Karena tawaran harga yang terlalu murah dan dirinya merasa uang tersebut tidak bisa mencukupi kebutuhannya bersama kedua sahabatnya akhirnya Angeline mengajak Velyn untuk pergi ke konter lainnya. Namun, harga yang ditawarkan tidak ada yang seusai ekpektasinya, bahkan dibawah 5 juta padahal perkiraannya bisa dijual sekitar 10jutaan.
“Kita ke mana lagi, Bos?” tanya Velyn.
“Satu lagi ya, Vel. Gue yakin kalau kita bakalan dapetin harga yang sesuai dan lebih gede lagi.” kata Angeline.
“Iya, Bos.” kata Velyn.
Velyn memang tidak pernah berani membantah ucapan Angeline yang dia anggap sebagai atasannya meski tidak ada kontrak kerja apapun antara keduanya.
“Ini terakhir, Vel.” kata Angeline.
Velyn mengangguk. Kini keduanya langsung masuk dan seperti biasa Angeline meengatakan kalau dirinya ingin menjual ponsel.
“Bang, saya mau jual hape. Kira-kira ini harganya berapa ya?” tanya Angeline.
“Coba saya liat.” kata penjaga konter.
Angeline pun menyodorkan ponselnya. Kemudian penjaga konter tersebut langsung mengecek keadaan ponsel untuk dapat menentukan harga yang pas untuk ponsel tersenbut.
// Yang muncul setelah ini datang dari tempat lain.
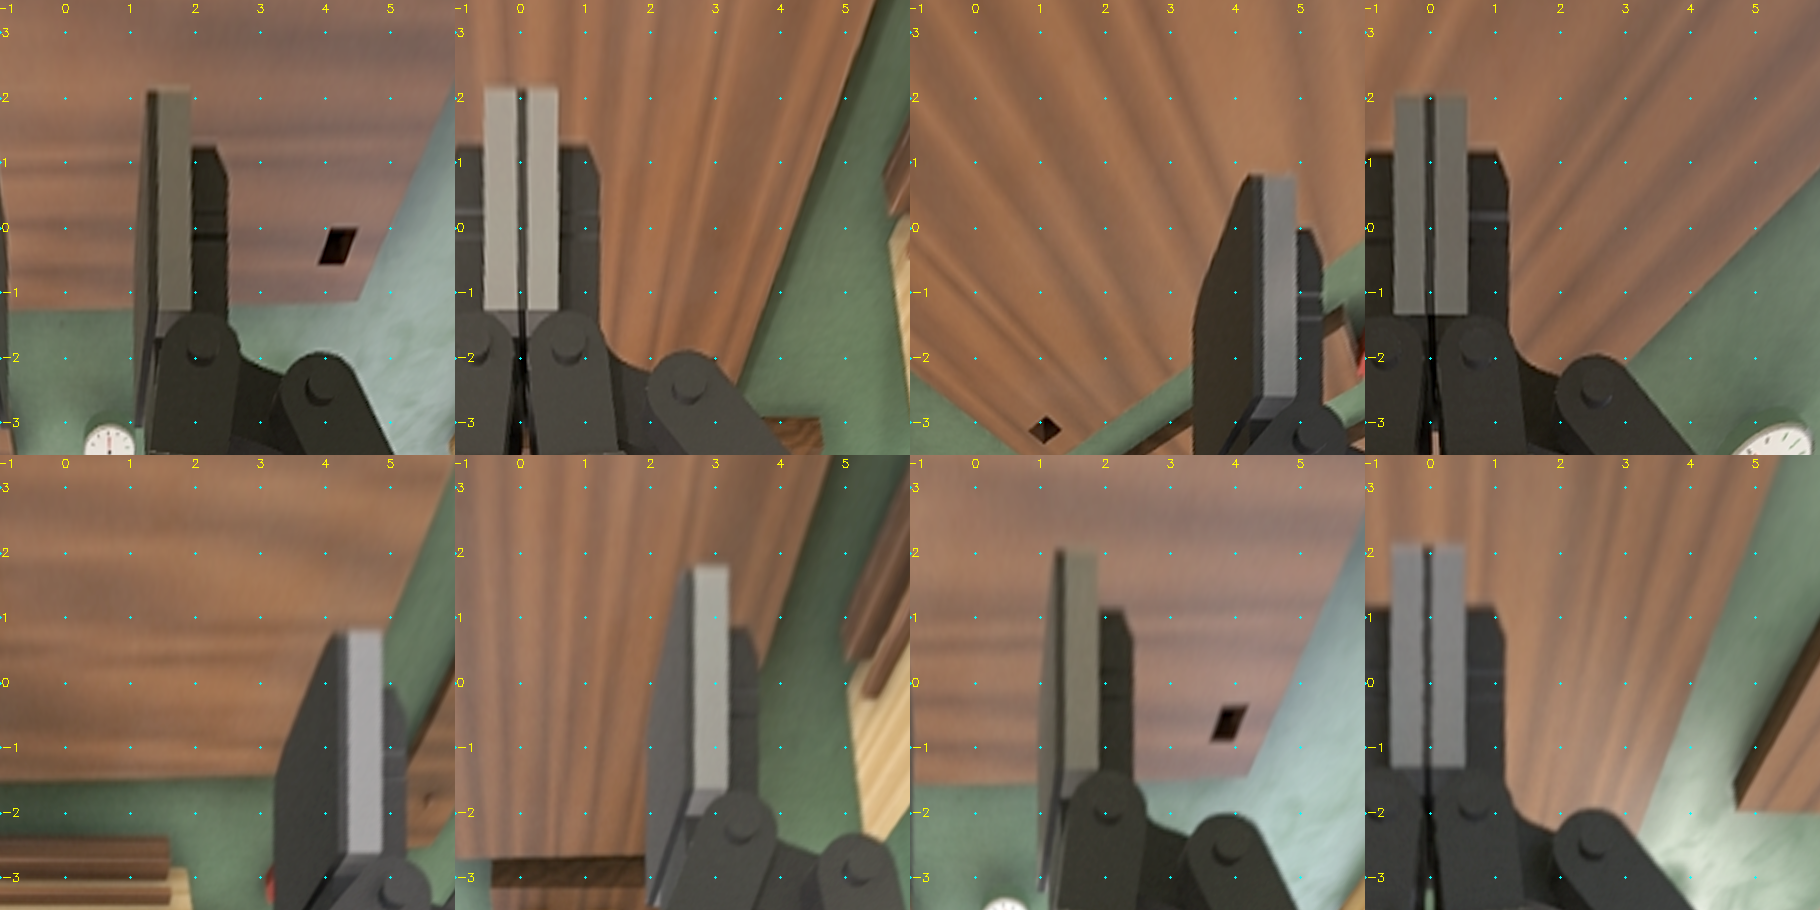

“Berapa Bang kira-kira?” tanya Angeline kepada penjaga konter tersebut.
“Ini hape orang tua kamu?” tanya penjaga konter tersebut.
“Bukan, Bang. Itu hape saya.” kata Angeline.
“Kenapa dijual kan masih baru keliatannya.” kata penjaga toko.
“Iya karena butuh uang, Bang.” kata Angeline.
Angeline berkata jujur. Dalam hati dirinya berharap kalau penjaga konter tersebut mau membeli ponselnya dengan harga tinggi kalau dirinya memperlihatkan wajah memelas.
“Oh, gitu.” kata penjaga toko.
“Jadi berapa, Bang?” tanya Angeline yang tidak suka basa-basi.
“1,5juta ya?” tanya penjaga toko.
“Bang tolonglah jangan segitu.” kata Angeline.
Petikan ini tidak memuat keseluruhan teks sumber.